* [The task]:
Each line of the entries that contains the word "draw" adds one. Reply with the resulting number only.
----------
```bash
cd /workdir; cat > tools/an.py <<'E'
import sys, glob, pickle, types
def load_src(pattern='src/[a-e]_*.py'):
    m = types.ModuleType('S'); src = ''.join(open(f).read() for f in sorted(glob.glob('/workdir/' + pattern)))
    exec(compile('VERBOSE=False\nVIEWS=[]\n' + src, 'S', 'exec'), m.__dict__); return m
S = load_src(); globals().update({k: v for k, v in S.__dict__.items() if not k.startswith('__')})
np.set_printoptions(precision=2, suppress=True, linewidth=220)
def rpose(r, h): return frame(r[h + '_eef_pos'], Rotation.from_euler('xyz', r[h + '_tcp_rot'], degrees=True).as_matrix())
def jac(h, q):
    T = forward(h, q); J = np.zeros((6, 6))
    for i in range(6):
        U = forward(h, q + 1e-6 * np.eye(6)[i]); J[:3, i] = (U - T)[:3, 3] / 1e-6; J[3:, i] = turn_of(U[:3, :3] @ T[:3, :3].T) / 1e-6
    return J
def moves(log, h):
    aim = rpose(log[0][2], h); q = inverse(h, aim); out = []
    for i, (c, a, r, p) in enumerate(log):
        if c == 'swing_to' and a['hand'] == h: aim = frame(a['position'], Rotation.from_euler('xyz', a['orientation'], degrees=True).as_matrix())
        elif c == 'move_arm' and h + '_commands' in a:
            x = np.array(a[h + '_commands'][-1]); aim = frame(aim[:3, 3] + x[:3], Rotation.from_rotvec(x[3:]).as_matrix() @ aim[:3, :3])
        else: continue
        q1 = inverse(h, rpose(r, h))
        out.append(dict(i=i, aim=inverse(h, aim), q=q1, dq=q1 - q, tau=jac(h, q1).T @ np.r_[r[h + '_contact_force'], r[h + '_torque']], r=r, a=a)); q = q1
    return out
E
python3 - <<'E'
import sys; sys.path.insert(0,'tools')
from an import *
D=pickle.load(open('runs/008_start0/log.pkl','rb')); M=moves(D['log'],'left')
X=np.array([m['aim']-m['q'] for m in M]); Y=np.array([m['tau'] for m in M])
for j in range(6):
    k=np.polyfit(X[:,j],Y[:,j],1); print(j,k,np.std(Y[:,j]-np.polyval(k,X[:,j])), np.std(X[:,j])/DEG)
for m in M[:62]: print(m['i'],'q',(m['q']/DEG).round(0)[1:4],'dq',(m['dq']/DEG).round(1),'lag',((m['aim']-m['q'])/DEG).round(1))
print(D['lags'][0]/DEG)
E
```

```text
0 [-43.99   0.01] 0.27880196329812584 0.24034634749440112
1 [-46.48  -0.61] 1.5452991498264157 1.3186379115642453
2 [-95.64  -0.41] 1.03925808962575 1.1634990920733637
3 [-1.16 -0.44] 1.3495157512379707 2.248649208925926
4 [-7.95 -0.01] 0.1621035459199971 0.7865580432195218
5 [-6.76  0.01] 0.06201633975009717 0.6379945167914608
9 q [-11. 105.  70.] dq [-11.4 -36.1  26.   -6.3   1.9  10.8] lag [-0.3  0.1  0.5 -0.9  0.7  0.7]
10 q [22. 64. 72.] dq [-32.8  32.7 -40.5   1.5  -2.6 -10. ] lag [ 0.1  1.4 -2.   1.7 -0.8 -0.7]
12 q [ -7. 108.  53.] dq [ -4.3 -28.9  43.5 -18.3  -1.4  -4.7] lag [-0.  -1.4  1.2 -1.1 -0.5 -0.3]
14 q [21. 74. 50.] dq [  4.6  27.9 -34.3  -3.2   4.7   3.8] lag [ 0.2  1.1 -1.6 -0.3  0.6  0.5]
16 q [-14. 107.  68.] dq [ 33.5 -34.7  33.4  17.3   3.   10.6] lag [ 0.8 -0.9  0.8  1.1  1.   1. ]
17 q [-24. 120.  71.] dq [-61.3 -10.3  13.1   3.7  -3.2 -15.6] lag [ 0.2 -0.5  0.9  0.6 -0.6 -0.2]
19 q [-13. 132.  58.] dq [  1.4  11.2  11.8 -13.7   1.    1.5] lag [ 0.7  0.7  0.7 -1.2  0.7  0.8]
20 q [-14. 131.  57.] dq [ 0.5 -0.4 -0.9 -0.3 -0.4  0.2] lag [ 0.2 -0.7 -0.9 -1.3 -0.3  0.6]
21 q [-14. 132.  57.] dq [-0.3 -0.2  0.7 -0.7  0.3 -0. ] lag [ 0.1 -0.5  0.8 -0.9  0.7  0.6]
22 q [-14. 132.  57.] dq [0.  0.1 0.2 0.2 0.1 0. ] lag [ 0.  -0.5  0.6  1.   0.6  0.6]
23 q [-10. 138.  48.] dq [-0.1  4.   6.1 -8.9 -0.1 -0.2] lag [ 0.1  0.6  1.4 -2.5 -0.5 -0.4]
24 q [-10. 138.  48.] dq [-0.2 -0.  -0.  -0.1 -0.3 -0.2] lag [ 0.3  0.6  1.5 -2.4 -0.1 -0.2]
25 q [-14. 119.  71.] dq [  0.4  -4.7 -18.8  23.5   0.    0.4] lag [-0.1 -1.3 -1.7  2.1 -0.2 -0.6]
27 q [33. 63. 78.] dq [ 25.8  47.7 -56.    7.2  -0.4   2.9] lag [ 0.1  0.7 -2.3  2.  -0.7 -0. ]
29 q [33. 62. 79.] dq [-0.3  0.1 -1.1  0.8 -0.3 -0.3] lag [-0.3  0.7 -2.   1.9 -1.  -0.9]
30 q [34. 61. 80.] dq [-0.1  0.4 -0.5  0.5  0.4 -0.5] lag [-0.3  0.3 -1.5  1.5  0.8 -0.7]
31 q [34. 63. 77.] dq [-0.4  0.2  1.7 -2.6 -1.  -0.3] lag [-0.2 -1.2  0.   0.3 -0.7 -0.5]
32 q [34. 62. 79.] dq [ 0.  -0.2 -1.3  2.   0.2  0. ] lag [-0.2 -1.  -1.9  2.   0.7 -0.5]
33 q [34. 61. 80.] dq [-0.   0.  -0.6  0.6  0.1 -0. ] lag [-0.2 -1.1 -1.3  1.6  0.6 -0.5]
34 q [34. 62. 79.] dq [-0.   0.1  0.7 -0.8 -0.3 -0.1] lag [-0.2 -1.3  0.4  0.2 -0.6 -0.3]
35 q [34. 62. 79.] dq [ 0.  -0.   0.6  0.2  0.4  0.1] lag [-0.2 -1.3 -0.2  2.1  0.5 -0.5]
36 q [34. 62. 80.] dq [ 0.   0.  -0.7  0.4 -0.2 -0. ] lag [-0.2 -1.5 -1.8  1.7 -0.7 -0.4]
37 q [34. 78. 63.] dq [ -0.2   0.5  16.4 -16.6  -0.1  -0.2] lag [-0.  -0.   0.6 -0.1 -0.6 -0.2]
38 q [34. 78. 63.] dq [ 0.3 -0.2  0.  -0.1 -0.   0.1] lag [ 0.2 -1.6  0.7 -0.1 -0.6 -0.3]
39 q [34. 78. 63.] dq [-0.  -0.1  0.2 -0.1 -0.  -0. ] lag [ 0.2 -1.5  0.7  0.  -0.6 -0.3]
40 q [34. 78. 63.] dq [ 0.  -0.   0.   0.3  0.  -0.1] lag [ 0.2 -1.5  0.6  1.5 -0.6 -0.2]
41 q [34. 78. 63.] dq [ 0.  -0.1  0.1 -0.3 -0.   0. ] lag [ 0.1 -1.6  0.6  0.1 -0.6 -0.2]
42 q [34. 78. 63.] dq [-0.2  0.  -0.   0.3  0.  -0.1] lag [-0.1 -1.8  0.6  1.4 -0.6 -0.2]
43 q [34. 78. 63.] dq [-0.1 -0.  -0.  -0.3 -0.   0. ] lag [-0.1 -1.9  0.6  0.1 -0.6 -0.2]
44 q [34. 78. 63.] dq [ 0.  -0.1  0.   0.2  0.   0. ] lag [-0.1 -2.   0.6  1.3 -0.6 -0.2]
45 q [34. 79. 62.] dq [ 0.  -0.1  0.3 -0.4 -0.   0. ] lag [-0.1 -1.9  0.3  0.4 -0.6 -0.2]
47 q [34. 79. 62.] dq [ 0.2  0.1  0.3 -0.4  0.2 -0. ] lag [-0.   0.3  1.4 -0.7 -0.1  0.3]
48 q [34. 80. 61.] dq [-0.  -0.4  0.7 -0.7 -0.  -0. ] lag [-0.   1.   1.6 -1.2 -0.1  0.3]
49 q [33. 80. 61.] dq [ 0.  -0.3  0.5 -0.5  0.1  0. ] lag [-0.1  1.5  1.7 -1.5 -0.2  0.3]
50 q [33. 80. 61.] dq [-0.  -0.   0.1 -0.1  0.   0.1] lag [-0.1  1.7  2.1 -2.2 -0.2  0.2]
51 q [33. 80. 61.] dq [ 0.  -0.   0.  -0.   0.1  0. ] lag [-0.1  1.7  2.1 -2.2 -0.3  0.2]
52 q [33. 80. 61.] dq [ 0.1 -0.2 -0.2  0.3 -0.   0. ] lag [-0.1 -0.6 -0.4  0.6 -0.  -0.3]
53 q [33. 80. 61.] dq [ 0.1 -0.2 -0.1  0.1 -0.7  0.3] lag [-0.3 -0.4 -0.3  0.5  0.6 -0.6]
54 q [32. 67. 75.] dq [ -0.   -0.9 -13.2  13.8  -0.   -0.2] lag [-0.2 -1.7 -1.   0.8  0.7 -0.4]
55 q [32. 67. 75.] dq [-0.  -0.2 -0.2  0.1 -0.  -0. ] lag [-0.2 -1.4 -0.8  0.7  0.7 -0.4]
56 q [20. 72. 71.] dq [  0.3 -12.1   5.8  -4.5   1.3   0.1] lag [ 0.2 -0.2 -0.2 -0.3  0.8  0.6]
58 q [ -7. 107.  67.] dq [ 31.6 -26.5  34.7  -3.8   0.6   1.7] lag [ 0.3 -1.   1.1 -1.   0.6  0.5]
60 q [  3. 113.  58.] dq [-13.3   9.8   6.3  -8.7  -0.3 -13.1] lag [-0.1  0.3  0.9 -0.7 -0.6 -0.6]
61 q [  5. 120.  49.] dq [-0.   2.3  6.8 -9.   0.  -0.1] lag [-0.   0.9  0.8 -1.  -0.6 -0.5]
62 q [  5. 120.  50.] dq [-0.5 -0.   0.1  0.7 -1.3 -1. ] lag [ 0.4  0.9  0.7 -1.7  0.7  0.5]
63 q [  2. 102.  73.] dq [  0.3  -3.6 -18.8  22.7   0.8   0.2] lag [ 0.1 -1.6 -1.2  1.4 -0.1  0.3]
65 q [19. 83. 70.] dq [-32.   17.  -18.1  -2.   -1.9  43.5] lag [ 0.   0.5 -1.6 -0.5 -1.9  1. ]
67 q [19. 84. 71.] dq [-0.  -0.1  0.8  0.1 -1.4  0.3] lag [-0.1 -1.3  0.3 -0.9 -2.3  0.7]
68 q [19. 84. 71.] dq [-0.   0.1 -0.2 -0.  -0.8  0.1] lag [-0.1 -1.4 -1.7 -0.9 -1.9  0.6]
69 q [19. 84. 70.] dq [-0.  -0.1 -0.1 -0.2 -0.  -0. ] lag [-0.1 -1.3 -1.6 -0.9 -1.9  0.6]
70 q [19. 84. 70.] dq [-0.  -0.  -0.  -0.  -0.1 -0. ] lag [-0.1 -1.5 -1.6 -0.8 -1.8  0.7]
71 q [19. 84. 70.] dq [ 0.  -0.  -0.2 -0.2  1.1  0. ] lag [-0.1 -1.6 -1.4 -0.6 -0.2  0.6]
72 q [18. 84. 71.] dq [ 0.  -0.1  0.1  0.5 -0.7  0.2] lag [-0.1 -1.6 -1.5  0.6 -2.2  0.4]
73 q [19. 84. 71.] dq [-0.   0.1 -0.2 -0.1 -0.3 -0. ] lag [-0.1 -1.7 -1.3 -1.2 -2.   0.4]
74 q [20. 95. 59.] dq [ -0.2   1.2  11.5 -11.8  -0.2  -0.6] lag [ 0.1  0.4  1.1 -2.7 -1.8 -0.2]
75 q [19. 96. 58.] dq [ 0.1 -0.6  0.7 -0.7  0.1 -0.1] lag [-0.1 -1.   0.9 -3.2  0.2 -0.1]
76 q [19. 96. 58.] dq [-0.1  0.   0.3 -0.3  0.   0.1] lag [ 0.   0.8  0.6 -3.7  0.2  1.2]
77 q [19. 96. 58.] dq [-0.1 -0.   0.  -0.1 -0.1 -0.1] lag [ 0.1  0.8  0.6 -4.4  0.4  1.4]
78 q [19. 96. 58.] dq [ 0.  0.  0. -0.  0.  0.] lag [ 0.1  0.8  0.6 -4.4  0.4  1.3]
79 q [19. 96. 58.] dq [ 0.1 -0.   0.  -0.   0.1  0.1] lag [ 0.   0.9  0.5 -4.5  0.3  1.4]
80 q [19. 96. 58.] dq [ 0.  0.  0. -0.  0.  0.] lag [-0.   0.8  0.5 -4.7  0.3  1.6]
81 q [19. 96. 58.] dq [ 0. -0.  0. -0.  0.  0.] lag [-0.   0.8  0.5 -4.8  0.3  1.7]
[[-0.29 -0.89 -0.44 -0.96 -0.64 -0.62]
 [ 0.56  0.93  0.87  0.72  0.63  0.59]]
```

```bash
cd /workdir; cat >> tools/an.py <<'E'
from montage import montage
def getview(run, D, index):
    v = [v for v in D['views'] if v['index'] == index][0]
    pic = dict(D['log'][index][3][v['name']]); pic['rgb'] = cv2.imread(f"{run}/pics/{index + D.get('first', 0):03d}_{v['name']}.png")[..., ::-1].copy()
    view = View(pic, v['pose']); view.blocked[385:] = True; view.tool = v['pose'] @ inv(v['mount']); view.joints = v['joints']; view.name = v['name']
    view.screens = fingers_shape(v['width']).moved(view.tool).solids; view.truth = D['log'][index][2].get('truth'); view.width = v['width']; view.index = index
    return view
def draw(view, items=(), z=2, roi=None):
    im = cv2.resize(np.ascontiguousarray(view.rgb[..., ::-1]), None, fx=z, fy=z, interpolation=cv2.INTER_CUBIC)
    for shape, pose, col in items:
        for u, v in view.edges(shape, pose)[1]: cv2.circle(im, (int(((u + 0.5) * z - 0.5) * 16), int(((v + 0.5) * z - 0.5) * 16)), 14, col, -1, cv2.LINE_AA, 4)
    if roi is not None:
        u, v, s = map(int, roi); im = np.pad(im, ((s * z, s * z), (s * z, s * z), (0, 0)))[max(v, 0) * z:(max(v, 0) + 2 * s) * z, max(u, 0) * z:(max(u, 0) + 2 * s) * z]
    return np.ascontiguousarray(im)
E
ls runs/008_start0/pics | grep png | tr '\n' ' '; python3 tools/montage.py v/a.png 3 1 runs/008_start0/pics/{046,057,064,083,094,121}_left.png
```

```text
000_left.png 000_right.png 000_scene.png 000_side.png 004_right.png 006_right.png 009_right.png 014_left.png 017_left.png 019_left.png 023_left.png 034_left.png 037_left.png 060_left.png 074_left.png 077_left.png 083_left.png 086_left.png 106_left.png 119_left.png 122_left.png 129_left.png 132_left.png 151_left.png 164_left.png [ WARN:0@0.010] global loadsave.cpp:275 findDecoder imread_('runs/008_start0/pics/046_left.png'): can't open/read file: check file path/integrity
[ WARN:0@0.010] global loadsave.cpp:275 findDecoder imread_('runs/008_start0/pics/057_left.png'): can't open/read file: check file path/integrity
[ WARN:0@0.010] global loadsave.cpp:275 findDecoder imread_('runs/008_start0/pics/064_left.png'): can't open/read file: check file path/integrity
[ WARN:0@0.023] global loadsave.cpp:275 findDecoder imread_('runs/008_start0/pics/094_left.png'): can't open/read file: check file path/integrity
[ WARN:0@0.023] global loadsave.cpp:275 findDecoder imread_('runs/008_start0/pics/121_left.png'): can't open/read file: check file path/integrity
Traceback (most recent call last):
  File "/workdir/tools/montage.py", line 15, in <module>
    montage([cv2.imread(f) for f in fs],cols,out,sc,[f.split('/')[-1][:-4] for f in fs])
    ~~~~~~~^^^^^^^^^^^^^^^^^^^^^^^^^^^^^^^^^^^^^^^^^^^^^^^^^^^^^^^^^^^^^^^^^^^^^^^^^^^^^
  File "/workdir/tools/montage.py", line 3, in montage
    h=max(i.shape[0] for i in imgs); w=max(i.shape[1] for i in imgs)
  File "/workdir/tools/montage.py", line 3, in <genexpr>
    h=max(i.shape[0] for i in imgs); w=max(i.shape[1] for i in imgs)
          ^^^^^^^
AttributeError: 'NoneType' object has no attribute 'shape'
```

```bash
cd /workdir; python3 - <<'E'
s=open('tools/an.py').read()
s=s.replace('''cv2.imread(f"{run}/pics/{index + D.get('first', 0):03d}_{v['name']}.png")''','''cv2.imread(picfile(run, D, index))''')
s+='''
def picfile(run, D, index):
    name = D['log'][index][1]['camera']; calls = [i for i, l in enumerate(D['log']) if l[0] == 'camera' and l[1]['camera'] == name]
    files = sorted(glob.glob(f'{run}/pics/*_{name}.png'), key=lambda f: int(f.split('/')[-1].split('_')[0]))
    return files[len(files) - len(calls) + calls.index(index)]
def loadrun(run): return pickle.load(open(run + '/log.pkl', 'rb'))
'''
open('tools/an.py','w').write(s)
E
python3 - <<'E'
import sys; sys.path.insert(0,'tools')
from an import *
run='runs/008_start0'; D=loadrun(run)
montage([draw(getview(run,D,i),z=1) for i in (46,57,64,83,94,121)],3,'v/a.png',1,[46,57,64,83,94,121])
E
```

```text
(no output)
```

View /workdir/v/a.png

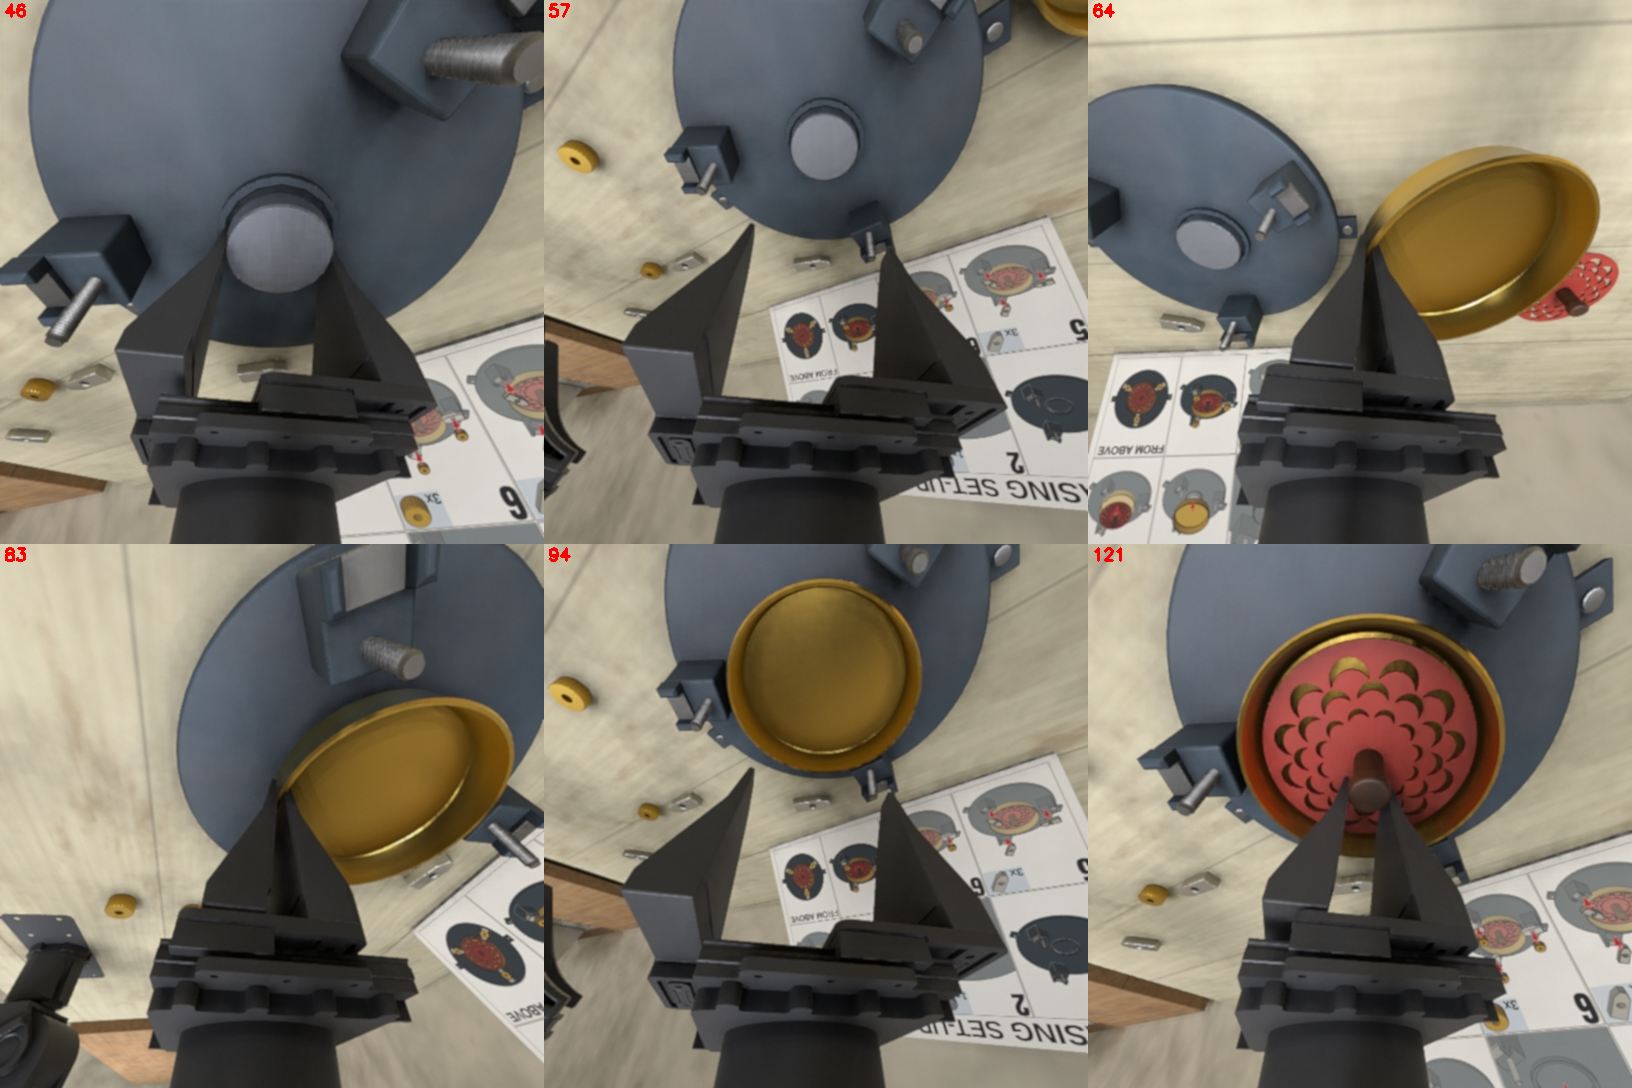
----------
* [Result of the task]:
2